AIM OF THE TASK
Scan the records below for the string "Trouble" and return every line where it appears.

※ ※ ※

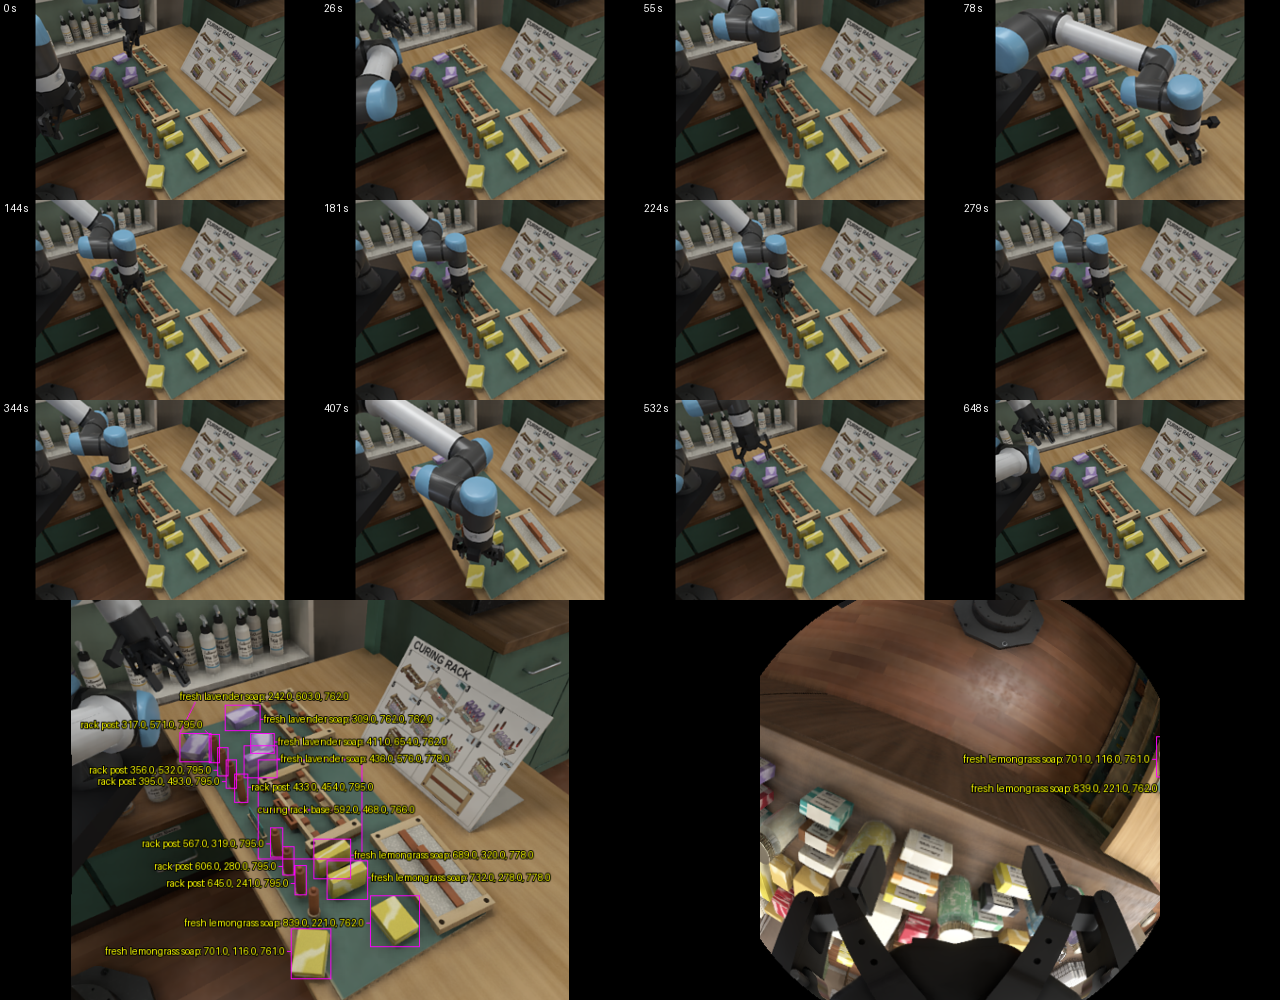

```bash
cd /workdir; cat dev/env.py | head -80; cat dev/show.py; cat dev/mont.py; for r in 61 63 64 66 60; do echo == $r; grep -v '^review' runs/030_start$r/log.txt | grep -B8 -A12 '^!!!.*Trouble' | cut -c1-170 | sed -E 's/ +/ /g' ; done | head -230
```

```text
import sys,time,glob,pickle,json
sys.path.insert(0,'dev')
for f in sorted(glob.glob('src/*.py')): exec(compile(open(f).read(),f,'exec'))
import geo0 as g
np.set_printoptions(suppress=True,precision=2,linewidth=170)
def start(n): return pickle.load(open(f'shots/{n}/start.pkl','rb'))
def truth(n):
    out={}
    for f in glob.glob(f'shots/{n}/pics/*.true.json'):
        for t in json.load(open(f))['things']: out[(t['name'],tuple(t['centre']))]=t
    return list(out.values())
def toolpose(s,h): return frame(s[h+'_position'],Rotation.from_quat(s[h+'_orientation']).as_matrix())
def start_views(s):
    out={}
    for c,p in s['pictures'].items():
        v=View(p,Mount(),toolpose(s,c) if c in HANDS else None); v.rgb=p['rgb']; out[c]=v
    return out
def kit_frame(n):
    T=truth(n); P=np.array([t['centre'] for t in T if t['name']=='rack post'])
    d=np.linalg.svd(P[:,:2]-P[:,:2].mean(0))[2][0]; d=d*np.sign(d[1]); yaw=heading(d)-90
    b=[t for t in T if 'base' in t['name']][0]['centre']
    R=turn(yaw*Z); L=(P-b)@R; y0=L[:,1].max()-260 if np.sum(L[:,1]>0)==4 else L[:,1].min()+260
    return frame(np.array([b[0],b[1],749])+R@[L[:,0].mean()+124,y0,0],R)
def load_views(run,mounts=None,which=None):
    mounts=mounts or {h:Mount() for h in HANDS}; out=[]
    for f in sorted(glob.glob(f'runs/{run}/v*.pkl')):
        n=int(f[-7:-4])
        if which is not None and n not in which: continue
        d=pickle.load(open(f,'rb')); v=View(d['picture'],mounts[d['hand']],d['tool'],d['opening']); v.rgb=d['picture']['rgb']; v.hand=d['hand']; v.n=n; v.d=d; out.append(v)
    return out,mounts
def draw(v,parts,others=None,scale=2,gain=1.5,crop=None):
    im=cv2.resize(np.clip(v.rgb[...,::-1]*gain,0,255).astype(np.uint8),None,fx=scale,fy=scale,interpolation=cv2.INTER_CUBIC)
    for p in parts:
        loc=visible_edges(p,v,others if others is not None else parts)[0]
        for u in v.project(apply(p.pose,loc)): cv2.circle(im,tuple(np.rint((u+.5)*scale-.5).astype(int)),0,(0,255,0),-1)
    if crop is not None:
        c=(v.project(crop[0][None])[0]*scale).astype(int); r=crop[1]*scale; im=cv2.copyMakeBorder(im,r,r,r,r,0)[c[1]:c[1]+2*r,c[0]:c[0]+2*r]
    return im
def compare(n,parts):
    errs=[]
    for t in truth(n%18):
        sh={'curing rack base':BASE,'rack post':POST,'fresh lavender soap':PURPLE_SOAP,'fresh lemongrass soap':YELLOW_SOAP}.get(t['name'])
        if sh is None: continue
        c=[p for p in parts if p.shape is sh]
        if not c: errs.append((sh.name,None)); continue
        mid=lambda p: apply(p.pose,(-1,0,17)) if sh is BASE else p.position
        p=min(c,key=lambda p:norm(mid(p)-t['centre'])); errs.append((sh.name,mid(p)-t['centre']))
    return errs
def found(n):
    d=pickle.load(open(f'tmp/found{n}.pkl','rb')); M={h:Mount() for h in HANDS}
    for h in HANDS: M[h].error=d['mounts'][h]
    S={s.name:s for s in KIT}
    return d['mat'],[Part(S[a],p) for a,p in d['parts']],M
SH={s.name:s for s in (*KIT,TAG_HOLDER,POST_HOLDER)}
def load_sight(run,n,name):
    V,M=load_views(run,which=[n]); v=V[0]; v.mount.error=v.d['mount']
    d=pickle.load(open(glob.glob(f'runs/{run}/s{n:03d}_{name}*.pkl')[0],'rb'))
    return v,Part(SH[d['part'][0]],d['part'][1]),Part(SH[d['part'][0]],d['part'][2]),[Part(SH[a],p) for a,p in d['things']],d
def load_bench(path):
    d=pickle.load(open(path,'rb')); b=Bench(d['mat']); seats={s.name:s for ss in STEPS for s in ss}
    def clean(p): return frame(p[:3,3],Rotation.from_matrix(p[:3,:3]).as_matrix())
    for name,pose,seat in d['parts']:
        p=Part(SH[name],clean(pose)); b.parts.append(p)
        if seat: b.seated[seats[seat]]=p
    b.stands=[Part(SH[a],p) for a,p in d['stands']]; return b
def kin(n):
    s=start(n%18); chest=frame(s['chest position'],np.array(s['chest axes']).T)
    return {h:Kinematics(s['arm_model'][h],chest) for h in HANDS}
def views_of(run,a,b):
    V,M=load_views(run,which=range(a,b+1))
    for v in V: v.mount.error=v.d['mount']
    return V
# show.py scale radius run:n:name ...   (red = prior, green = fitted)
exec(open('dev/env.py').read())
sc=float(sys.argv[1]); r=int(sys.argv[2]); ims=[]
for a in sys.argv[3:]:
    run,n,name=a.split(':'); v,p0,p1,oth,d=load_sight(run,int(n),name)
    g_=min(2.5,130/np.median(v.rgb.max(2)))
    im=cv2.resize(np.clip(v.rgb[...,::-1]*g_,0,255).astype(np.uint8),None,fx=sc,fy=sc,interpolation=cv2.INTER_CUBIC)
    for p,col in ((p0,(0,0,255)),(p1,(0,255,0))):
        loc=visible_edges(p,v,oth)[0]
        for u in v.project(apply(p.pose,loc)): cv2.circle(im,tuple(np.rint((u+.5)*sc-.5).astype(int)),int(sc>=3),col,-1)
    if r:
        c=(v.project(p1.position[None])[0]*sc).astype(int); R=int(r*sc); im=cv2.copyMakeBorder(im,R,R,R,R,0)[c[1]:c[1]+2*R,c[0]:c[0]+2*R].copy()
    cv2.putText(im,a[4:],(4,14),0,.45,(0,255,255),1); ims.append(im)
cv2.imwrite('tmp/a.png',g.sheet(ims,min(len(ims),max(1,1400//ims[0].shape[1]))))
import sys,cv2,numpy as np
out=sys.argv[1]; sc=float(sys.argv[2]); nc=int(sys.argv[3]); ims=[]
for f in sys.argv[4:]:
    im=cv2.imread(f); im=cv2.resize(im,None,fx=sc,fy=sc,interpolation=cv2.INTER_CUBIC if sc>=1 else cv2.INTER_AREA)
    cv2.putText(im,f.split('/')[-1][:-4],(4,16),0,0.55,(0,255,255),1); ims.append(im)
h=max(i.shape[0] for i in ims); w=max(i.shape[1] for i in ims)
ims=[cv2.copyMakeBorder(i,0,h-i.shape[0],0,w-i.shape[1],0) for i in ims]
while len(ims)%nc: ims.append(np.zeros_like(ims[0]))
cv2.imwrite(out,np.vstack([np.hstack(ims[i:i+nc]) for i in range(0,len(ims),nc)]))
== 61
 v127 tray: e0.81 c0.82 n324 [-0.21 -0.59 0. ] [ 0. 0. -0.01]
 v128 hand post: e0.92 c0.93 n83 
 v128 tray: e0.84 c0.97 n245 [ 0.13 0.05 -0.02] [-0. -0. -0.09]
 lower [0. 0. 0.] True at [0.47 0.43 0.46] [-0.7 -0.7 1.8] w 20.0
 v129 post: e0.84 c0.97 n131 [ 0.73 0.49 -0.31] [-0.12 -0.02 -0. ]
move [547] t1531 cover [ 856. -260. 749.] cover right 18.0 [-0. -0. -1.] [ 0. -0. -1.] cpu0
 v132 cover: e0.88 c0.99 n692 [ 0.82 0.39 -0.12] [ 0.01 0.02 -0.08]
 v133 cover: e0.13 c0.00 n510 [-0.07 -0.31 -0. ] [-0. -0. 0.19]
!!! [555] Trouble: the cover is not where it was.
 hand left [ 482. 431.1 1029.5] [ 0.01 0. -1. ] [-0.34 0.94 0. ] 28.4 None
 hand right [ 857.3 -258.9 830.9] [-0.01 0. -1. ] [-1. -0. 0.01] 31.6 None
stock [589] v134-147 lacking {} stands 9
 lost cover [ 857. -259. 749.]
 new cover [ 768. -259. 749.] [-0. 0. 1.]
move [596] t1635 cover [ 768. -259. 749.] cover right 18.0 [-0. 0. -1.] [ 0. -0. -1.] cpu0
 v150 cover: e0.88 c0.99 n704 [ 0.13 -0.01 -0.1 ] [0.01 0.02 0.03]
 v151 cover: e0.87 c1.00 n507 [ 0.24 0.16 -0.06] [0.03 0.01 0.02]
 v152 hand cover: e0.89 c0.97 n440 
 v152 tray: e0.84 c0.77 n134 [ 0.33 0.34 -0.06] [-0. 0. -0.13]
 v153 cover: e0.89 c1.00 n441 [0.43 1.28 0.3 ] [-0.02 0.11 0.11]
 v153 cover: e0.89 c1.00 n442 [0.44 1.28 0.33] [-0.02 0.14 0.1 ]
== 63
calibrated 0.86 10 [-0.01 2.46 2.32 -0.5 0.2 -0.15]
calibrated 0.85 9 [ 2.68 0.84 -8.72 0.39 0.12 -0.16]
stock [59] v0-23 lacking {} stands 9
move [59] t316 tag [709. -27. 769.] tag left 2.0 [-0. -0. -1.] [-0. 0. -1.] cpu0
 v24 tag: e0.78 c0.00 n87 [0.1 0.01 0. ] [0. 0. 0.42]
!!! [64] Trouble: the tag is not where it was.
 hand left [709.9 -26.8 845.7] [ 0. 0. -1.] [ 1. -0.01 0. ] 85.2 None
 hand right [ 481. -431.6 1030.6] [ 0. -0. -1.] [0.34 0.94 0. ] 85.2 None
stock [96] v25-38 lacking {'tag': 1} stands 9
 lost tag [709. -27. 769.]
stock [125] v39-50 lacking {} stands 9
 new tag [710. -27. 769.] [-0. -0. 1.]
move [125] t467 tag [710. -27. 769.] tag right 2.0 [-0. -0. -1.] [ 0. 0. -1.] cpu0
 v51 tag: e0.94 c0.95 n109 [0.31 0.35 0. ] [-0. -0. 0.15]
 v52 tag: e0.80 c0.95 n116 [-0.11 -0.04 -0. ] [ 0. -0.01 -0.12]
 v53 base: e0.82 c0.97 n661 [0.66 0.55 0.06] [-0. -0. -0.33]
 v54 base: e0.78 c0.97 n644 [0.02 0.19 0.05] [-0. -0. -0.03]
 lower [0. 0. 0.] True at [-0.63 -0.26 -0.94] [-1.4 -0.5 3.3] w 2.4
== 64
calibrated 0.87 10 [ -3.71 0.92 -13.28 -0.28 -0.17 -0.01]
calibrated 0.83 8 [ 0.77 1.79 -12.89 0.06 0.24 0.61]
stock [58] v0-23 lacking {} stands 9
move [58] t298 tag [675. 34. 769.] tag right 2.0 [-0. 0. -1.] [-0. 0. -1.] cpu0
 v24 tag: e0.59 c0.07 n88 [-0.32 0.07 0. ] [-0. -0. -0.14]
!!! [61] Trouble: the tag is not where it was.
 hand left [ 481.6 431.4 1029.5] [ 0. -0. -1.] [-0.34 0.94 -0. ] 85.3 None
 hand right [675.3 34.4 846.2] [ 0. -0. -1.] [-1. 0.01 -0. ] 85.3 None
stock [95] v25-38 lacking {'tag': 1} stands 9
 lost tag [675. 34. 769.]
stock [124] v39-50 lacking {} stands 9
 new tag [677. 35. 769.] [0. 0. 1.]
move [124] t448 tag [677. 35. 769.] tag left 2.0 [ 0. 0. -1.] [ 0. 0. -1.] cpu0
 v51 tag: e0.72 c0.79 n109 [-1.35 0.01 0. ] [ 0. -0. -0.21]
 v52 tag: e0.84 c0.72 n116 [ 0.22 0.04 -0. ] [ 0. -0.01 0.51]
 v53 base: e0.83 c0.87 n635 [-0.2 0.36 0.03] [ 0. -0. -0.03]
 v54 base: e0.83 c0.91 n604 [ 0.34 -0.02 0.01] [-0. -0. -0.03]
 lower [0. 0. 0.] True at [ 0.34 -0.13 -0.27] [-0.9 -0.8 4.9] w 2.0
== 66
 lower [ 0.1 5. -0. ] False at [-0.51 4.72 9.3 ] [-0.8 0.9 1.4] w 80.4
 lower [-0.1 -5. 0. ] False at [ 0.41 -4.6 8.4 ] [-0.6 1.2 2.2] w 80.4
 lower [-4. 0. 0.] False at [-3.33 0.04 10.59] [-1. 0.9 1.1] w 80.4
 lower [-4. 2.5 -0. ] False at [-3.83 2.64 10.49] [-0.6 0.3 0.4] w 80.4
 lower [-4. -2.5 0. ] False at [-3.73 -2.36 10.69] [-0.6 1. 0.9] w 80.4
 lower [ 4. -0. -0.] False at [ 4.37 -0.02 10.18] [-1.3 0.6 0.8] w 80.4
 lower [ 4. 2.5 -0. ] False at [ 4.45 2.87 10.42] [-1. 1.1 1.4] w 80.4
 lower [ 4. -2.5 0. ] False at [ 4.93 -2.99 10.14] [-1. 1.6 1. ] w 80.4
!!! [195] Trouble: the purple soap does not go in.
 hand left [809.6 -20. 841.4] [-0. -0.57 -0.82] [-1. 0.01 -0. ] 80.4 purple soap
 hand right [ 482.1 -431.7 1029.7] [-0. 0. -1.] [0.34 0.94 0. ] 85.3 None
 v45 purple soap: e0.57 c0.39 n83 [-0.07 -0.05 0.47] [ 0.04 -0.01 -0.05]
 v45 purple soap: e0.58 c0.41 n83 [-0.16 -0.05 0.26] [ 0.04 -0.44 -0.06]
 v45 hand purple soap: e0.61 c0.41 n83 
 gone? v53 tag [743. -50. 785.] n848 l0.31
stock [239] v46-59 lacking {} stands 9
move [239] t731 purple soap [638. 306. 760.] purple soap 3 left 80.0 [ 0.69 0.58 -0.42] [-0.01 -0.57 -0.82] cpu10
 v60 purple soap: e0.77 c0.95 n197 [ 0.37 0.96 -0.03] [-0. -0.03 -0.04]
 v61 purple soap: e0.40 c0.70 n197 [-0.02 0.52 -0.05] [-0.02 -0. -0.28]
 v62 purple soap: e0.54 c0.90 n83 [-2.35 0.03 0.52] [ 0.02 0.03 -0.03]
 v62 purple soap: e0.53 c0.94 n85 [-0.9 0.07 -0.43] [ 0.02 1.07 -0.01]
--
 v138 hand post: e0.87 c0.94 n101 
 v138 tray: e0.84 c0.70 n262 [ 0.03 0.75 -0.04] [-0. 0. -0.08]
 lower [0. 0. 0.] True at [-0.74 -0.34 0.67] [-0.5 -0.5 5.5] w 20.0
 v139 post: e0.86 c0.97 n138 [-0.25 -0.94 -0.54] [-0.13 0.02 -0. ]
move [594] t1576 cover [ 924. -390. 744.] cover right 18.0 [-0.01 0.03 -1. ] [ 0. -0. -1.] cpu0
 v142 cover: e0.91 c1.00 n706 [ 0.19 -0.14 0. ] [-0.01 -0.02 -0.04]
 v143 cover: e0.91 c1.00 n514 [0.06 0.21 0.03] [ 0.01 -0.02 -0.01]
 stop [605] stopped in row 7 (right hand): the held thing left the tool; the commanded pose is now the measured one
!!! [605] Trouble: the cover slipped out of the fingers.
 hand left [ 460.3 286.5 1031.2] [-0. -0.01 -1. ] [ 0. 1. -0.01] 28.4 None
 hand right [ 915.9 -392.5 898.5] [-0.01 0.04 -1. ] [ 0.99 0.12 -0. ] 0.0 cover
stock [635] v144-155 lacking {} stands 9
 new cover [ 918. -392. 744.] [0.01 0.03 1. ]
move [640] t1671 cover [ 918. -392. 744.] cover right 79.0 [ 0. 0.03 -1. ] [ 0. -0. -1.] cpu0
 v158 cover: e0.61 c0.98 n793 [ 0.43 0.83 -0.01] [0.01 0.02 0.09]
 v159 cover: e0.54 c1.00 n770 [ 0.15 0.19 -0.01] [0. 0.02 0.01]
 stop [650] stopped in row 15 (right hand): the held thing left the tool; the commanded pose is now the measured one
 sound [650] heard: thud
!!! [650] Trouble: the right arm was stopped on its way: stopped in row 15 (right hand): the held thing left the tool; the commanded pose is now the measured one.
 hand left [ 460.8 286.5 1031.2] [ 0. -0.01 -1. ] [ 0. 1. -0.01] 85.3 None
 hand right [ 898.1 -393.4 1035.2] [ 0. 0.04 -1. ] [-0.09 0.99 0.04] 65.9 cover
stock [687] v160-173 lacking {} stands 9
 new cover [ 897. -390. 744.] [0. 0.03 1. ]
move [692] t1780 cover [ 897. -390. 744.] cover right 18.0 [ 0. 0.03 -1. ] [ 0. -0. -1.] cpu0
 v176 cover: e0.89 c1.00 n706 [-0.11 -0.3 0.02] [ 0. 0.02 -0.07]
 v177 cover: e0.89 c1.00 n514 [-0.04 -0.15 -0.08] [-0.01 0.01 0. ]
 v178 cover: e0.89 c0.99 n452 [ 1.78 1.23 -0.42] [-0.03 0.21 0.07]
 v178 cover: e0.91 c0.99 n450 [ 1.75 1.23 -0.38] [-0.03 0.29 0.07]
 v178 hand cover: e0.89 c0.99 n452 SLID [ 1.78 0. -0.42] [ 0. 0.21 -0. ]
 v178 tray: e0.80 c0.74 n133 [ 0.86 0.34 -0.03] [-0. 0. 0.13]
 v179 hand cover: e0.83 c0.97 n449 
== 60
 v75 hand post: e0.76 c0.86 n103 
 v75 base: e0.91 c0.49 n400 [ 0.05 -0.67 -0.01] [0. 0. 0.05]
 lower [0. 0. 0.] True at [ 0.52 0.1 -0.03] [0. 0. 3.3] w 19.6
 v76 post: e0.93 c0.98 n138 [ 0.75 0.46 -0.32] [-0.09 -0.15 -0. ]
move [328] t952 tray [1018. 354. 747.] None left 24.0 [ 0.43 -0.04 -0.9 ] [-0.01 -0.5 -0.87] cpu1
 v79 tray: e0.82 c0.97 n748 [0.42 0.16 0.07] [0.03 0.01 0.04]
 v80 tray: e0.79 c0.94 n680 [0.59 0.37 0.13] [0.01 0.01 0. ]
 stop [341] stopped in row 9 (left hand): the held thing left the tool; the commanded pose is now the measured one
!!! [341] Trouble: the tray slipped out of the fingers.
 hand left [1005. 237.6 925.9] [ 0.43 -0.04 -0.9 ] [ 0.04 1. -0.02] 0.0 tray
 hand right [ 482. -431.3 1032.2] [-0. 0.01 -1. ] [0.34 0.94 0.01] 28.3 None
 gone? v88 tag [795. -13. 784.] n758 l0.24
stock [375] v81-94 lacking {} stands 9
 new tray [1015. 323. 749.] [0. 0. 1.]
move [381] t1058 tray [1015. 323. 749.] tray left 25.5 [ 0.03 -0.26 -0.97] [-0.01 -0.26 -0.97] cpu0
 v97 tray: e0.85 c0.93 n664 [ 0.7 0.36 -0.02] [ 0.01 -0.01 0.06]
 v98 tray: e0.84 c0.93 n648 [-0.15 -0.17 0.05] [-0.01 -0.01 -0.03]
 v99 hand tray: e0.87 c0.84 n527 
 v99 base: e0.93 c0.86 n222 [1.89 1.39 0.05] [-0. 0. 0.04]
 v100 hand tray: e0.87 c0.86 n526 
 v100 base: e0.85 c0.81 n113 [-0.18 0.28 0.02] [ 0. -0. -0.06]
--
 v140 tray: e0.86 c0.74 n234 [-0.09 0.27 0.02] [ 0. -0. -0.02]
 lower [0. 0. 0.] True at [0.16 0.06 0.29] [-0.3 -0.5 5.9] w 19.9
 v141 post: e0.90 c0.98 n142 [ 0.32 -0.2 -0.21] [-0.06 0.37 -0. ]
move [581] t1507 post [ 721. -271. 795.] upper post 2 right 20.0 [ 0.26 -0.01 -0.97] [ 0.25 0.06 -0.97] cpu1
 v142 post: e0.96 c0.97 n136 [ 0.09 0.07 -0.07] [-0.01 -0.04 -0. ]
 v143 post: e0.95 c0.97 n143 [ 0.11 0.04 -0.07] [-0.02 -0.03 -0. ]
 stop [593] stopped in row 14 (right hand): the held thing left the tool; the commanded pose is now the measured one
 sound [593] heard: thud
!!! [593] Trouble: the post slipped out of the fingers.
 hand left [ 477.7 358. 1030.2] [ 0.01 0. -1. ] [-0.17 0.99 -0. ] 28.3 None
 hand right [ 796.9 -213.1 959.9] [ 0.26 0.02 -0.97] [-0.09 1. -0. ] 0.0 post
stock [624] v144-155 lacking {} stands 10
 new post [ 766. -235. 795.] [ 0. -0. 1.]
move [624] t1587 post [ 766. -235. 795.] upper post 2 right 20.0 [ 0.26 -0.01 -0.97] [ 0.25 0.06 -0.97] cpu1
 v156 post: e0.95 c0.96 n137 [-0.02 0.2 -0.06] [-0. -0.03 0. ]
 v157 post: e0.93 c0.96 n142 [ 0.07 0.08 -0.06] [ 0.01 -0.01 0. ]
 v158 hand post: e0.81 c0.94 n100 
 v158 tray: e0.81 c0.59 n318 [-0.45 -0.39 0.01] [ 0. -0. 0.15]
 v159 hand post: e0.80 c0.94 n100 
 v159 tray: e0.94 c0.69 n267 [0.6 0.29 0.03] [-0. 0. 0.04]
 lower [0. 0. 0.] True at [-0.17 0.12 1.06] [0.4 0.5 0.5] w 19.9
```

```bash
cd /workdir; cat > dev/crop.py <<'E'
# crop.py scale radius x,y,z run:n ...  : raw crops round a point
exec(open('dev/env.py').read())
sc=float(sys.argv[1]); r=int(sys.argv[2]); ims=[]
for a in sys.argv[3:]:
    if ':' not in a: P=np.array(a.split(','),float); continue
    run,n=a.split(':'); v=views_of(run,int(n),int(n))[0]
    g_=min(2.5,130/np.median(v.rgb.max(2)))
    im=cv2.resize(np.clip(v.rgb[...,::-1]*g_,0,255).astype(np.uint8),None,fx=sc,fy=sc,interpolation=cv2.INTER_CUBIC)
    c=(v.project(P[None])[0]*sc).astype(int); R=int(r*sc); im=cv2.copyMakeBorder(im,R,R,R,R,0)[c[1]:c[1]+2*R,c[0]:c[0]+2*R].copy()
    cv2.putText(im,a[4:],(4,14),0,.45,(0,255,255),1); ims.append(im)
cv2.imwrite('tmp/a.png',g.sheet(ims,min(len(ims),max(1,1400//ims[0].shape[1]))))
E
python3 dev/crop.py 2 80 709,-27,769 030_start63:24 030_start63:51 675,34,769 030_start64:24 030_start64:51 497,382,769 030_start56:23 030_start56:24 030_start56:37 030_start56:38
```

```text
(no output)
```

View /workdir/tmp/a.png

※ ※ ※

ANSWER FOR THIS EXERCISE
cd /workdir; cat dev/env.py | head -80; cat dev/show.py; cat dev/mont.py; for r in 61 63 64 66 60; do echo == $r; grep -v '^review' runs/030_start$r/log.txt | grep -B8 -A12 '^!!!.*Trouble' | cut -c1-170 | sed -E 's/ +/ /g' ; done | head -230
!!! [555] Trouble: the cover is not where it was.
!!! [64] Trouble: the tag is not where it was.
!!! [61] Trouble: the tag is not where it was.
!!! [195] Trouble: the purple soap does not go in.
!!! [605] Trouble: the cover slipped out of the fingers.
!!! [650] Trouble: the right arm was stopped on its way: stopped in row 15 (right hand): the held thing left the tool; the commanded pose is now the measured one.
!!! [341] Trouble: the tray slipped out of the fingers.
!!! [593] Trouble: the post slipped out of the fingers.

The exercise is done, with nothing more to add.